The fulfillment program is critical.
Without the cash register ringing, how will your broadcast partner get paid? What will you consider a response? How will you track it? The math is pretty straightforward. If experience shows you’ll convert one prospect out of five, and your average profit is $30 per sale, then each lead is worth $6.
You may need to retrain or replace your call center operators. In this new two step process, its critical that they understand the art of the upsell as well as the secondary sell.
Final Thoughts About Making PI Work For You.
Think big. Do you sell manufactured housing? What’s it worth to sell an extra home this month? $700? $1,000? Cut a deal with a radio or TV station to pay that much for each unit more than your monthly average. Point out that they can come count the units on your lot to check their progress. Could your broadcast partner make an extra $3,000 this month by running your PI ads in prime time? Watch their resistance to PI melt.

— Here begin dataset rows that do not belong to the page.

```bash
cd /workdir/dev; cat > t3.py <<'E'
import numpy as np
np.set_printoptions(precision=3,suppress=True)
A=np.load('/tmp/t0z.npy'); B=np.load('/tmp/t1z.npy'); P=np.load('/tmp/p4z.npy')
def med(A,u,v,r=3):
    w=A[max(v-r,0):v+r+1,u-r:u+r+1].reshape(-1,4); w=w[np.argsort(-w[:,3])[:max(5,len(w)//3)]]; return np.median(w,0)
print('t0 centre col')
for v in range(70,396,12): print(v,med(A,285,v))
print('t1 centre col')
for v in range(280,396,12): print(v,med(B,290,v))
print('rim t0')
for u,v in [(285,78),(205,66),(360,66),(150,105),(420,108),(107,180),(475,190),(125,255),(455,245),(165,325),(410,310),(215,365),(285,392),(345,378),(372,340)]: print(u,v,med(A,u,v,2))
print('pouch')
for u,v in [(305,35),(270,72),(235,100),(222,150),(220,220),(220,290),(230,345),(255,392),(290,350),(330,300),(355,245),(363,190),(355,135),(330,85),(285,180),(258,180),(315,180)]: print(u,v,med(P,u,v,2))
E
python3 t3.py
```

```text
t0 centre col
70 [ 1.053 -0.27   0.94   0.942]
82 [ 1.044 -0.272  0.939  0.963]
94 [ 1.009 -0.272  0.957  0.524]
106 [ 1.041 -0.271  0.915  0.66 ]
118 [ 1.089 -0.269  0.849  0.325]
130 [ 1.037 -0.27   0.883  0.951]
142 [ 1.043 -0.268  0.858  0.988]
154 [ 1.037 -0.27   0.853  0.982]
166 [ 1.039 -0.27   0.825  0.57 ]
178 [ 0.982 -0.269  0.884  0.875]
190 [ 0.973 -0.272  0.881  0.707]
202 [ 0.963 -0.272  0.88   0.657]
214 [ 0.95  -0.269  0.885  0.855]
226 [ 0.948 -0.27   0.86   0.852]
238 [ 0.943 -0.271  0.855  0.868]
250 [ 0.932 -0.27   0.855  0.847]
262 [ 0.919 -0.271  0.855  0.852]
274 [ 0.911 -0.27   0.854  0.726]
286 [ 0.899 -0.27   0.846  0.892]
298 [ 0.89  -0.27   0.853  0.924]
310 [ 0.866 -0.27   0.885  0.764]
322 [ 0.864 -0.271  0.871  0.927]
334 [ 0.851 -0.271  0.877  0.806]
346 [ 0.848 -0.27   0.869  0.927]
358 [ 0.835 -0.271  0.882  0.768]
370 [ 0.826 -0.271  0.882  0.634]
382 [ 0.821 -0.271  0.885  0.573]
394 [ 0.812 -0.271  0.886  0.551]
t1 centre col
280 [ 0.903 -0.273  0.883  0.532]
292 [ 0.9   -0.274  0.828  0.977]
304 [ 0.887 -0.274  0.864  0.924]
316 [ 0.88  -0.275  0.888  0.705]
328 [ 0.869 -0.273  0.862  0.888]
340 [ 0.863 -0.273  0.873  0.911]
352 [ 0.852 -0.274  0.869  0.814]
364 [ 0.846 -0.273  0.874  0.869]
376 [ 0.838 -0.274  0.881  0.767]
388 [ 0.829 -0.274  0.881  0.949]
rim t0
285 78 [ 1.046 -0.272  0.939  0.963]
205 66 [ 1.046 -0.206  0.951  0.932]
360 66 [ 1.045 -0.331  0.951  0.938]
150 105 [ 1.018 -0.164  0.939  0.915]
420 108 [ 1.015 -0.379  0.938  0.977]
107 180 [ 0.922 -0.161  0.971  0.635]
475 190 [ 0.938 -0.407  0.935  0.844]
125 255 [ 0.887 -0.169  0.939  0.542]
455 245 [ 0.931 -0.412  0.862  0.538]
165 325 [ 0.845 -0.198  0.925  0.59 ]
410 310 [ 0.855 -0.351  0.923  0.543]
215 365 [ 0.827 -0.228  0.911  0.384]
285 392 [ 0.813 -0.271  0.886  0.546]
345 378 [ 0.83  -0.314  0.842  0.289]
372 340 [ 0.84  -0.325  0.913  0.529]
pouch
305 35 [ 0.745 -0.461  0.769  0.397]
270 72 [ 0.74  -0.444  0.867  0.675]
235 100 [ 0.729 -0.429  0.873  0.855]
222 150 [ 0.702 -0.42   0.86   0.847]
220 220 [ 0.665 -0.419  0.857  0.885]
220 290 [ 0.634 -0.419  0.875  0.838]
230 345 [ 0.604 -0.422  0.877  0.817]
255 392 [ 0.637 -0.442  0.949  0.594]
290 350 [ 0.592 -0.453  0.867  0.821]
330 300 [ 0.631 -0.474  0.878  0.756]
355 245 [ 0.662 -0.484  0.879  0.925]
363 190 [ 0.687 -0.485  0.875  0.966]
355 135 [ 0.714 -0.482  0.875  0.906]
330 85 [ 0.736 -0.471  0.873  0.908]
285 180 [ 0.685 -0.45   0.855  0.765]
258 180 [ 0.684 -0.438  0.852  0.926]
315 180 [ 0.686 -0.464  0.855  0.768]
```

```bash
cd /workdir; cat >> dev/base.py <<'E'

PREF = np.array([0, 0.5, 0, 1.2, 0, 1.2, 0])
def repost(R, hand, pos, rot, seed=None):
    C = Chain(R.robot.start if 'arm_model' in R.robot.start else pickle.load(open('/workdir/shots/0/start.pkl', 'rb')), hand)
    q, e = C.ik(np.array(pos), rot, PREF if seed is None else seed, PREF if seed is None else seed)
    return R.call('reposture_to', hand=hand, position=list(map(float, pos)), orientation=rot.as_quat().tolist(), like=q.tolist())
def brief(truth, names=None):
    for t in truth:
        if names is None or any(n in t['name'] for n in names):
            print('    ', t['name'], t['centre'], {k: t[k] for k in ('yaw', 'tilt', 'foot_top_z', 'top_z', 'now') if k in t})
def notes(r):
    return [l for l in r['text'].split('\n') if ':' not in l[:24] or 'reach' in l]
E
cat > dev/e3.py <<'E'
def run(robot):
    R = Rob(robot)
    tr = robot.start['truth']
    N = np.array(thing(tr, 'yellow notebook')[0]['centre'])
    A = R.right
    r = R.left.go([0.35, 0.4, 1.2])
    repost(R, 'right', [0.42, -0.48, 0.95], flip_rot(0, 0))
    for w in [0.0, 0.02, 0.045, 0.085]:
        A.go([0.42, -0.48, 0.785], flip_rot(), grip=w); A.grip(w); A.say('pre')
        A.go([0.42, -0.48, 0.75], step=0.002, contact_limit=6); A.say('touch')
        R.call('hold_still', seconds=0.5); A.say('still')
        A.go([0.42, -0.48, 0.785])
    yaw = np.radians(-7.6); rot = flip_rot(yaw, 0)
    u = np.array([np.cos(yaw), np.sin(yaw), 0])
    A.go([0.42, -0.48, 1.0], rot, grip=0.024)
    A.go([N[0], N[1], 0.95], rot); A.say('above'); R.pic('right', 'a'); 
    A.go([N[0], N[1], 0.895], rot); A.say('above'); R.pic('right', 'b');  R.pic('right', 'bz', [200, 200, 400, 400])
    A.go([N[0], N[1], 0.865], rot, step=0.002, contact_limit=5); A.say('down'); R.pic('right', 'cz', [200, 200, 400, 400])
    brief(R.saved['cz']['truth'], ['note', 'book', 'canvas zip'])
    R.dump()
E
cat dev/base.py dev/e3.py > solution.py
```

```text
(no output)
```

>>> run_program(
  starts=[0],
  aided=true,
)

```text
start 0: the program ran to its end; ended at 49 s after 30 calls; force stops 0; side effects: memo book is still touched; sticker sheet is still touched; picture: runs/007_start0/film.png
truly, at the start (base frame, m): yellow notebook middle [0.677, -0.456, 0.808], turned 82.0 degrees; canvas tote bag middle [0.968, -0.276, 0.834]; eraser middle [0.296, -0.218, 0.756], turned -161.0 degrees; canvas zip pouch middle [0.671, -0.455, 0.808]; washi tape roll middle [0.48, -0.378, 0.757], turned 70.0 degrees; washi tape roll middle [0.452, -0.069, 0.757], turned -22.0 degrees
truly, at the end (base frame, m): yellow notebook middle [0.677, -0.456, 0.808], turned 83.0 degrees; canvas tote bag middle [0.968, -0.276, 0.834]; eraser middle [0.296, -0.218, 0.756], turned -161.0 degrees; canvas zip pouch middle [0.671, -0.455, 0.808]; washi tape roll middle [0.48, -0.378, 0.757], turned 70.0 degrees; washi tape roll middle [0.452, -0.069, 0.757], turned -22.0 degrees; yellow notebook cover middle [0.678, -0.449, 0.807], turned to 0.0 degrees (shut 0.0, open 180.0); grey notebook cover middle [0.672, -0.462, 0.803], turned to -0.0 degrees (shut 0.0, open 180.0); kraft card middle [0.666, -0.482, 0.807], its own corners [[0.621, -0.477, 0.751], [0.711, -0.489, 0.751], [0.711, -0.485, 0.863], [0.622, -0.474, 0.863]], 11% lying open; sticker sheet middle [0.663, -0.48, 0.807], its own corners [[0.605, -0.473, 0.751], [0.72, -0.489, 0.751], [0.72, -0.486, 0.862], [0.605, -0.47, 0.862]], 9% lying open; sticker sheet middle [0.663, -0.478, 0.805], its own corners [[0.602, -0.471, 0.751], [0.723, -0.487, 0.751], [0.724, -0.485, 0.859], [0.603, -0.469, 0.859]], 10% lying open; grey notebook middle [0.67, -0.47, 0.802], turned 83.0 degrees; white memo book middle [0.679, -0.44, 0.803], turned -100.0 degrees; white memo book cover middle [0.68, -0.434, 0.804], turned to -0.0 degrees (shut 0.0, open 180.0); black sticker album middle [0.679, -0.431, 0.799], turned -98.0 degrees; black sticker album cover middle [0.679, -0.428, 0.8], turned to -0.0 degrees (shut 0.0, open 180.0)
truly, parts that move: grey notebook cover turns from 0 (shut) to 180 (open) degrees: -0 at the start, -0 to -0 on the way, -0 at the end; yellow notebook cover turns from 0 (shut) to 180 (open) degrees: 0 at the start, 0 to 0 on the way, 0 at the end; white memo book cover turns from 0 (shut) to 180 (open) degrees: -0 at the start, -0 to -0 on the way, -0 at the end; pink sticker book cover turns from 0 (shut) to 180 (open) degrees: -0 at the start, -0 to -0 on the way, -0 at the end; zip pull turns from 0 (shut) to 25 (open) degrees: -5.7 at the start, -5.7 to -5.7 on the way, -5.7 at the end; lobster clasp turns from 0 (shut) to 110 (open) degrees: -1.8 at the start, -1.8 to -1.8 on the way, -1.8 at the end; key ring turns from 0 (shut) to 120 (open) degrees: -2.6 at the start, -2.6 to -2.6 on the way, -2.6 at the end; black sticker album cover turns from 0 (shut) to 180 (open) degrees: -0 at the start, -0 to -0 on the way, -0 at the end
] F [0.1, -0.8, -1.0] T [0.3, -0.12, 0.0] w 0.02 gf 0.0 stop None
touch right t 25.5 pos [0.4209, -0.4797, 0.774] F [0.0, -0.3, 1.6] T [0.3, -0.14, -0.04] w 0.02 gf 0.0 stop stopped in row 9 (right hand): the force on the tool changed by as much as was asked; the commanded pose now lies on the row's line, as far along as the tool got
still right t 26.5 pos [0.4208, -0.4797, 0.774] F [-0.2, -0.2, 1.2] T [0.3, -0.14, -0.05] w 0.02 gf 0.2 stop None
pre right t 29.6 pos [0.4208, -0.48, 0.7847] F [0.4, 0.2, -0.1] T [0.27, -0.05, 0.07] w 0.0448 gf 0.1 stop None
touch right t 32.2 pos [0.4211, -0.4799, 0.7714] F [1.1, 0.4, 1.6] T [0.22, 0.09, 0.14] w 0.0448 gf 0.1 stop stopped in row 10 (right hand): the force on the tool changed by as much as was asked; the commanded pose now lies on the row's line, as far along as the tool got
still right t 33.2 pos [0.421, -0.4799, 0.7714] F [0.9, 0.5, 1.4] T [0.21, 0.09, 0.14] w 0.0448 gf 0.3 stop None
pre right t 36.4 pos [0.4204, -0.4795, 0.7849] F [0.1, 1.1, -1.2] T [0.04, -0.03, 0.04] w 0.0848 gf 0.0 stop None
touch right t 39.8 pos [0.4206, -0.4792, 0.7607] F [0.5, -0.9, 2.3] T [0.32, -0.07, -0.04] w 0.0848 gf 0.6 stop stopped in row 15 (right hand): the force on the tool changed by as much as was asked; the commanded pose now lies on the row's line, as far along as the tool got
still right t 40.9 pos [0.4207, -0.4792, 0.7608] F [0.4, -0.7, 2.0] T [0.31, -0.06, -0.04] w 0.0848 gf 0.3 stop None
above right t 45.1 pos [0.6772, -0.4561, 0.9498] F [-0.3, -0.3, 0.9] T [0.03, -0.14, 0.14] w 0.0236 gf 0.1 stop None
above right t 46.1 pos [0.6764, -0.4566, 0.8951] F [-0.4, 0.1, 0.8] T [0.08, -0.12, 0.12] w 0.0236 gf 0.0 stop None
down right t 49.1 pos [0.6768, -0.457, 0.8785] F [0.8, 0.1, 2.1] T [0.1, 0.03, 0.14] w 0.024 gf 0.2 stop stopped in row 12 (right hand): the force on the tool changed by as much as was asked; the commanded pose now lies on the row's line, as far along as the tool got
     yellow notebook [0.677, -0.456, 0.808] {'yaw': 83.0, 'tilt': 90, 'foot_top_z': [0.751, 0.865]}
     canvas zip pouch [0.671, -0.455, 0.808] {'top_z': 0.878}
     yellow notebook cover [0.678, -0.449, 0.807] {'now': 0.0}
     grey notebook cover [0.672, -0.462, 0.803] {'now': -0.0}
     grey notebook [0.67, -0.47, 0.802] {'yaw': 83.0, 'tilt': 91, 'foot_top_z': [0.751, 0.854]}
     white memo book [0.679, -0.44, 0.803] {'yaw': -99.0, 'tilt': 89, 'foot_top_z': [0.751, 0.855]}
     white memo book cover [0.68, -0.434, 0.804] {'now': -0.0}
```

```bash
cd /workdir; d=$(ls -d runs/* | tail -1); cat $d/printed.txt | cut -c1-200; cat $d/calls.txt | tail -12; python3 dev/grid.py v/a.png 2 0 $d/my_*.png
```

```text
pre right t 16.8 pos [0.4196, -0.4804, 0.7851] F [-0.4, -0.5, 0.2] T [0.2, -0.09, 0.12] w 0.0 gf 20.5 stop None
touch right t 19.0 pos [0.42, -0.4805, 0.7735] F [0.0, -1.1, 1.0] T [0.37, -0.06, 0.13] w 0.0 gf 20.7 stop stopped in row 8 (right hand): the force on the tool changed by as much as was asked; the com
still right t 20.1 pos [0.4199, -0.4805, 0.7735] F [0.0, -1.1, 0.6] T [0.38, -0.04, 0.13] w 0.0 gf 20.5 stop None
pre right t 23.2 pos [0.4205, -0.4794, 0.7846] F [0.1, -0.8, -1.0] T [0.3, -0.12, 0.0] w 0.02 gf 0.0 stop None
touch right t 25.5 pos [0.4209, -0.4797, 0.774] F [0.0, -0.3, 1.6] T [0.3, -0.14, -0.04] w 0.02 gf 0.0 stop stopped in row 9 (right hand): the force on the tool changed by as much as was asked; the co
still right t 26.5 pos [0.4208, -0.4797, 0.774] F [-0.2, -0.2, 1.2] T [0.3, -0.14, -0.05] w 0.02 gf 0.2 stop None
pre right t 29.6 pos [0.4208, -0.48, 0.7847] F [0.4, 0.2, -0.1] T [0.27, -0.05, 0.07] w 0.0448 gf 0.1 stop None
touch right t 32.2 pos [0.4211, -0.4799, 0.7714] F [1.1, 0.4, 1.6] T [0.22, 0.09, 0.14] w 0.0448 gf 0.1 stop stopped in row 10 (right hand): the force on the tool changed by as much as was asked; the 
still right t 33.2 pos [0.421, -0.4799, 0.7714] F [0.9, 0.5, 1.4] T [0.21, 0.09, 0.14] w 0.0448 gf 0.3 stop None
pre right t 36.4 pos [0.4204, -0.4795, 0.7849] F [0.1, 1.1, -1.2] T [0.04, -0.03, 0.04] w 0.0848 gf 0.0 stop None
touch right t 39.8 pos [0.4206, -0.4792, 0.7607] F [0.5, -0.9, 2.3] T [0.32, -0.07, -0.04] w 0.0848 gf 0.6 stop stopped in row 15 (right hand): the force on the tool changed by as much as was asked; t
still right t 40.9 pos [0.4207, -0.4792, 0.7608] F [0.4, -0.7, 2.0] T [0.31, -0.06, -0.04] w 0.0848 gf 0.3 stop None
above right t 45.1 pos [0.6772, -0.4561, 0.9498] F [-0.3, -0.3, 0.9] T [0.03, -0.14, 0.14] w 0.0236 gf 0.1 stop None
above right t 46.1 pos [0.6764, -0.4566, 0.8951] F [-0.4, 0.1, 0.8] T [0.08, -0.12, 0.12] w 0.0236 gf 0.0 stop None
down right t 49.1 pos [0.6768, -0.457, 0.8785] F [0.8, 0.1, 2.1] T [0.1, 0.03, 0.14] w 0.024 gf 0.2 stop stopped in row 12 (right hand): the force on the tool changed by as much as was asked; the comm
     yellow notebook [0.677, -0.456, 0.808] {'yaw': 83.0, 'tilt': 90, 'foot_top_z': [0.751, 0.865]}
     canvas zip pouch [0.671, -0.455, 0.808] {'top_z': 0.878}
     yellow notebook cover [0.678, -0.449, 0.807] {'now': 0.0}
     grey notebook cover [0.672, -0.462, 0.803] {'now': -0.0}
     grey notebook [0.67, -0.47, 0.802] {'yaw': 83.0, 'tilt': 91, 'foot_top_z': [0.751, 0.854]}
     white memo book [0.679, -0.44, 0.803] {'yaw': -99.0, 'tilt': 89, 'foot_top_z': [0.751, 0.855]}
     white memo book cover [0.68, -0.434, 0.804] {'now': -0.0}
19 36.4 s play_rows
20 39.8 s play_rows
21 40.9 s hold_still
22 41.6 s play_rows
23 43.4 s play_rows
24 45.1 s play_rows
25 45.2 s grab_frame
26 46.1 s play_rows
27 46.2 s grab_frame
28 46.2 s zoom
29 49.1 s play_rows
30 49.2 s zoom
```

Alternatively, offer cash, but ask for a guarantee. Tell your broadcast partner that you’ll place a schedule of $500 per week, but that you’ll need to see 25 responses each week. It’s been my experience that stations will work harder to protect $500 already on the books than they will to earn an additional $500.
Per Inquiry is not cheap advertising, but it does have the advantage of being accountable and replicable. Done properly an advertiser can generate high quality leads or sales at a predictable cost. Perhaps your company could benefit from PI.